Tebliğ olunacak evrakı içeren zarf posta idaresince muhatabına verilir ve bu durum muhatap ile posta memuru tarafından tebliğ alındısına tarih ve imza konulmak suretiyle tespit olunur. Zarfın, posta memuru tarafından muhatabına verildiği tarihte tebliğ yapılmış sayılır. 213 sayılı Kanunun 94 üncü maddesi kapsamında tebliğ yapılacak olanların yerleşim yeri adresinde bulunamaması (geçici ayrılmalar dâhil) halinde durum, posta memuru tarafından tebliğ alındısı üzerine şerh ve imza edilir. Bu durumda kapıya pusula yapıştırılmaz ve tebliğ evrakı derhal gönderildiği idareye iade edilir.

Bunun üzerine tebliği çıkaran merci tarafından olayın özelliğine göre (zamanaşımı vs.) tayin olunacak münasip bir süre sonra yeniden tebliğe çıkılır. İkinci defa çıkarılan tebliğ evrakına, adres kayıt sisteminde bulunan yerleşim yeri adresine ikinci defa çıkıldığına ilişkin ibare konulur. İkinci defa çıkarılan tebliğ evrakı da aynı sebeplerle tebliğ edilemezse, tebliğ evrakının gönderildiği idareden alınabileceği şerhini içeren ve bu tebliğ ekinde yer alan tebligat pusulası (pusula) (Ek:1) kapıya yapıştırılır. Bu durum, posta memuru tarafından tebliğ alındısı üzerine şerh ve imza edilerek tebliğ evrakı gönderildiği idareye iade edilir. Tebliğ evrakının pusulanın yapıştırıldığı tarihten itibaren on beş gün içerisinde muhatabı tarafından alınması hâlinde alındığı günde, bu süre içerisinde alınmaması hâlinde ise pusulanın kapıya yapıştırıldığı tarihi izleyen on beşinci günde tebliğ yapılmış sayılır.

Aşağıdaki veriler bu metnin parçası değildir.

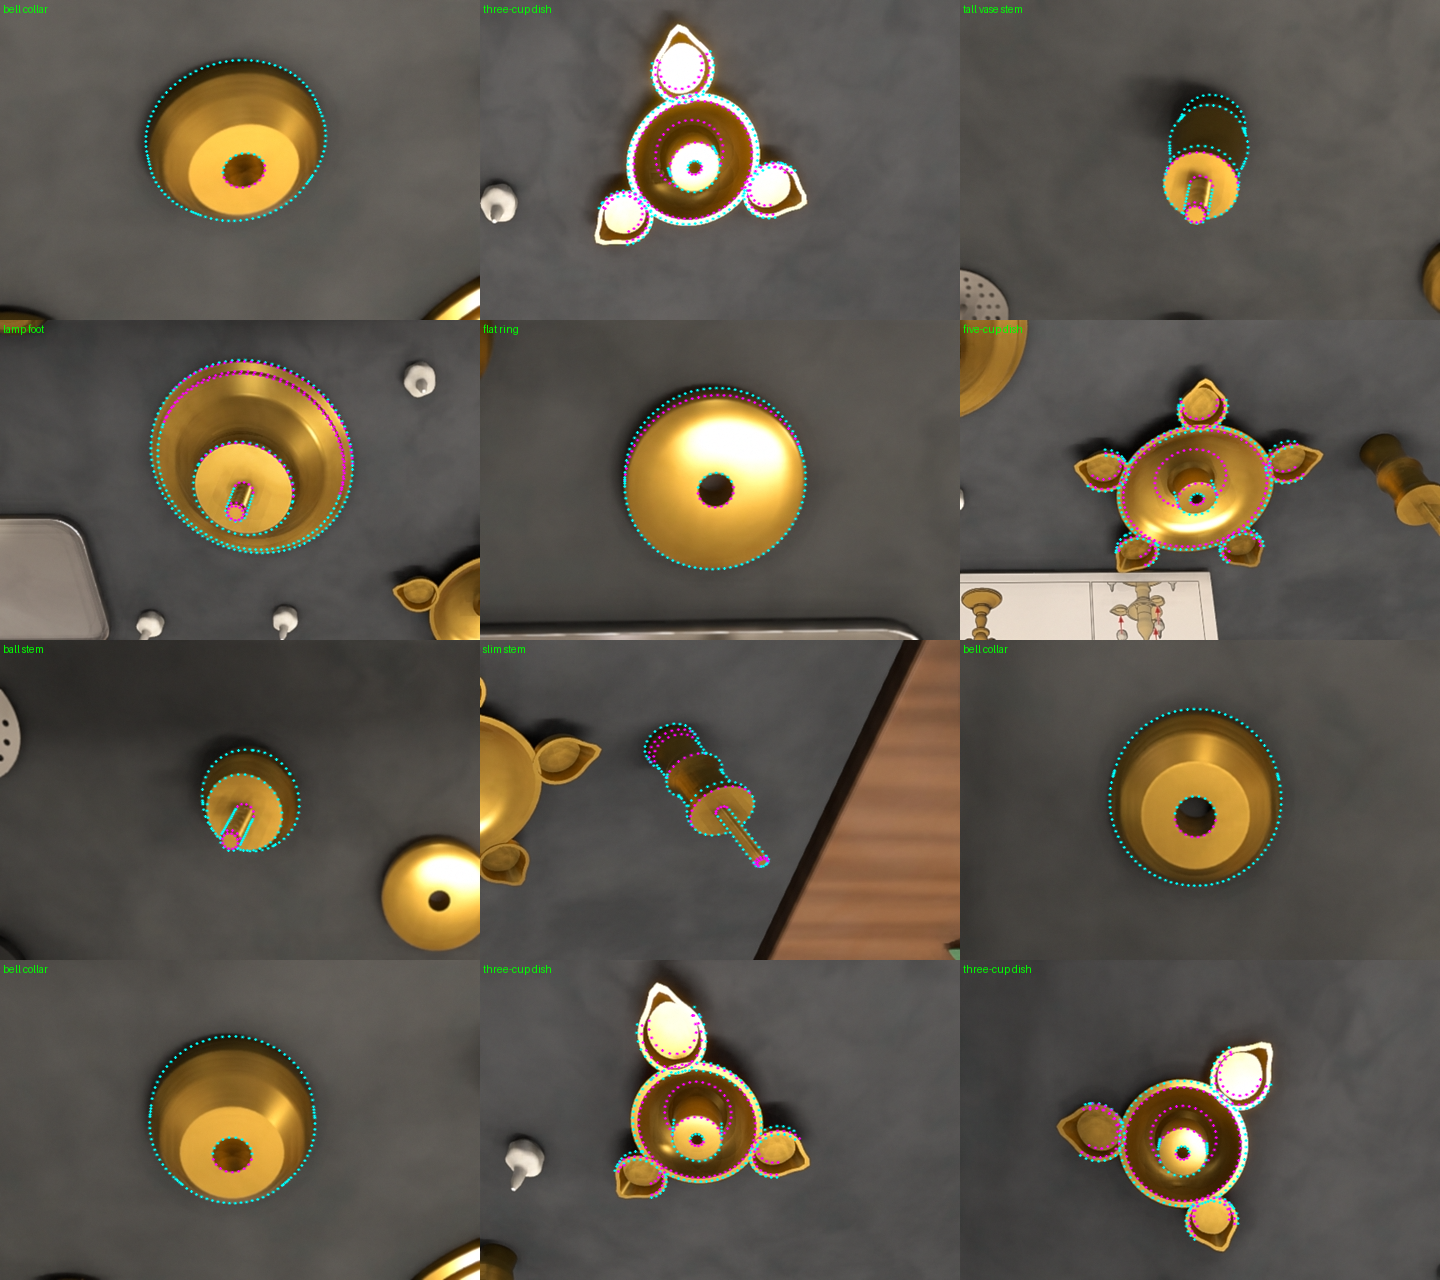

3.3. Muhatabın tebellüğden imtina etmesi

Bilinen işyeri veya yerleşim yeri adresinde bulunmasına karşın muhatabın tebellüğden imtina etmesi durumunda, posta memuru tarafından tebliğ evrakının gönderildiği idareden alınabileceği şerhini içeren pusula kapıya yapıştırılır. Bu durum, posta memuru tarafından tebliğ alındısı üzerine şerh ve imza edilerek tebliğ evrakı gönderildiği idareye iade edilir. Bu durumda tebliğ, pusulanın kapıya yapıştırıldığı tarihte yapılmış sayılır.

4. Tebliğin ilanla yapılacağı haller

213 sayılı Kanunun 103 üncü maddesi aşağıdaki şekilde değiştirilmiştir.

“MADDE 103- Aşağıda yazılı hallerde tebliğ ilan yoluyla yapılır:

1. Muhatabın bu Kanunun 101 inci maddesi kapsamında bilinen adresi yoksa,

2. Bu Kanunun 101 inci maddesinin birinci fıkrasının (1) ve (2) numaralı bentlerinde sayılan bilinen adreste tebliğ yapılamaması hâlinde, muhatabın adres kayıt sisteminde kayıtlı bir adresi bulunmazsa,

3. Yabancı memleketlerde bulunanlara tebliğ yapılmasına imkân bulunmazsa,

4. Başkaca nedenlerden dolayı tebliğ yapılmasına imkân bulunmazsa.”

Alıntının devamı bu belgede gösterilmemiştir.